I love a good card game, and I especially love a good card game that works well with two players such as Star Realms, Jaipur, 7 Wonders Duel, and Lost Cities. These really come in handy because I love to game so often and sometimes it is just me and my wife at home by ourselves. These types of games really shine in that aspect. So as you can guess I am always on the lookout for new, interestingly themed games with novel mechanics, so lets take a trip to the rainforest.
Canopy is a 2 player card game designed by Tim Eisner (The Grimm Forest, The Grimm Masquerade, Wonderland’s War, Tidal Blades) and beautifully illustrated by Vincent Dutrait where players will be competing to produce the most plentiful rainforest filled with trees, plants and wildlife while hoping to avoid certain disasters like Fire, Disease and Drought.
Beneath the Canopy
The two primary mechanics in Canopy are card drafting and set collection with some really fun push your luck involved as well. The game has some really neat thematic card play which is brought to life by the wonderful artwork on the cards. 112 rainforest cards minus 10 random cards to be removed back to the box will be evenly split into 3 seasons. Those 3 seasons represent 3 rounds of the game.
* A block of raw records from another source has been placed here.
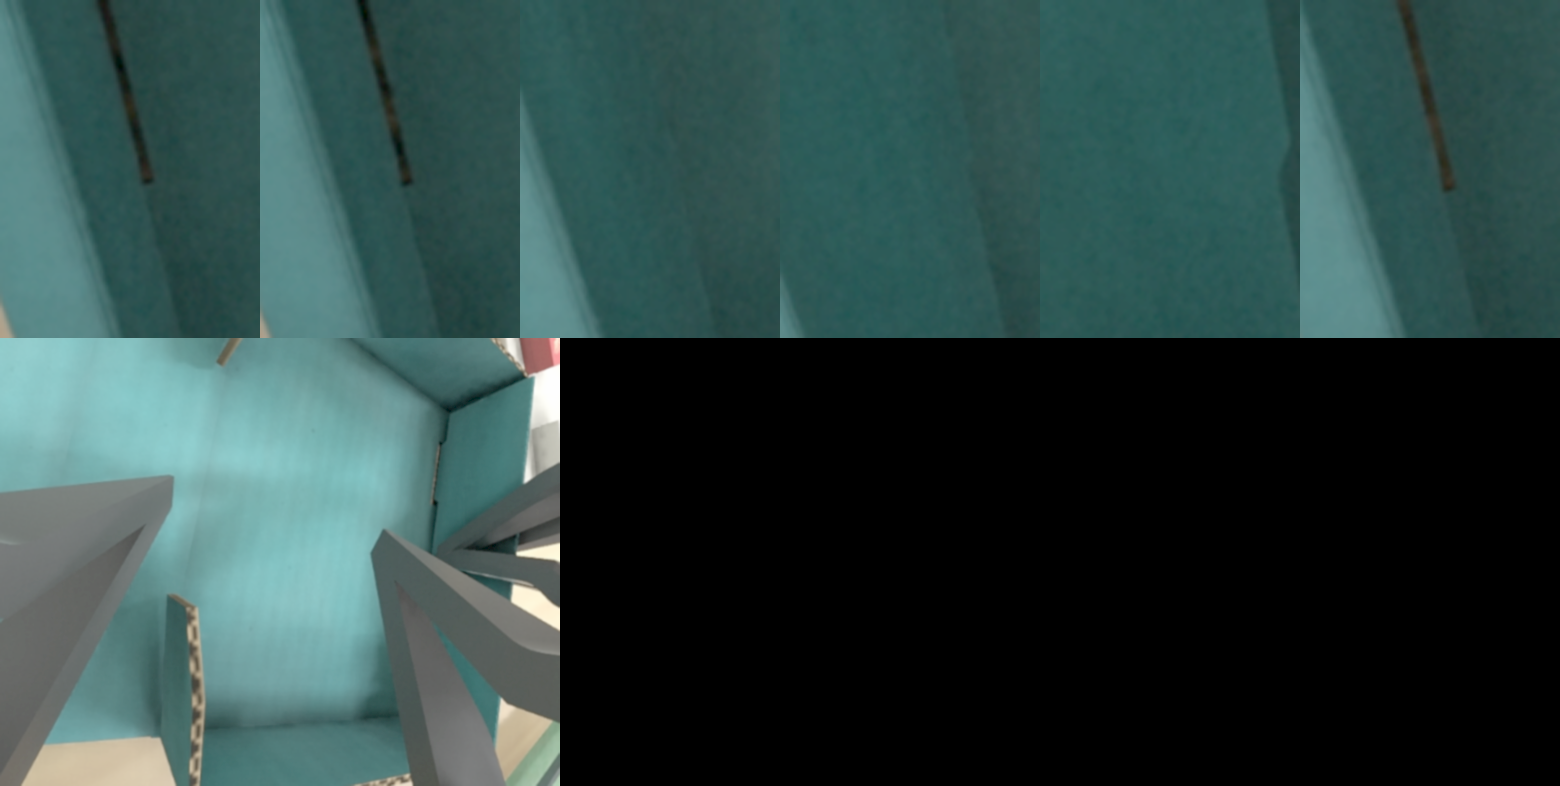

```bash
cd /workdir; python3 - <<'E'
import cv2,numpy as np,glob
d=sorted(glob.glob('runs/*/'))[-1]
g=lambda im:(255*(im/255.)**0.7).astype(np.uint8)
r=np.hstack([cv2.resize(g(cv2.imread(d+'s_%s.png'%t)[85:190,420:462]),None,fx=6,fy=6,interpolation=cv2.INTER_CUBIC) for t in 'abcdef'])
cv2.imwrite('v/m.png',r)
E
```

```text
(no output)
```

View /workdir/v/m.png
Each season will be played through its entirety of all 34 cards and these cards will be set into New Growth piles of 1, 2 and 3 cards at a time.
On your turn you will be picking up and examining each of the new growth piles one at a time in order from 1 to 3. If you pick up a pile and you like what you see you are free to take it, if you choose not to, you can put the cards back down and move on to the next growth pile, however before you do, you must add a card to the growth pile from the current Season deck. This is going to possibly make that growth pile you just passed up a little more lucrative for the next player to look at it. Be very careful though, the next pile you look at may be worse and you are going to have to take something. If you should push your way through by examining all 3 new growth piles without opting to take any of the piles, you must then take the top card from the current season deck blindly, the you are stuck putting that card into your tableau.
You will be set collecting things that will give you victory points at the end of each season such as plants, and weather and trees, but the wildlife you collect will be scored at the end of the game. Seed cards will let you draw cards at the end of the round from a Seed deck and for every Fire card you have you can draw an additional card.
I love this theme of the fire expediting new growth as in true to life form where fire is a natural way of the forest to rid itself of dead plant matter an enrich the soil with the decomposing matter. Sorry, I went super nerd for a second there. If you collect too much fire however, you will lose some wildlife from your collection and you may have to a kinkajou or a sloth run away, and have you ever seen a sloth run? No? I was hoping you might have a video clip I could watch.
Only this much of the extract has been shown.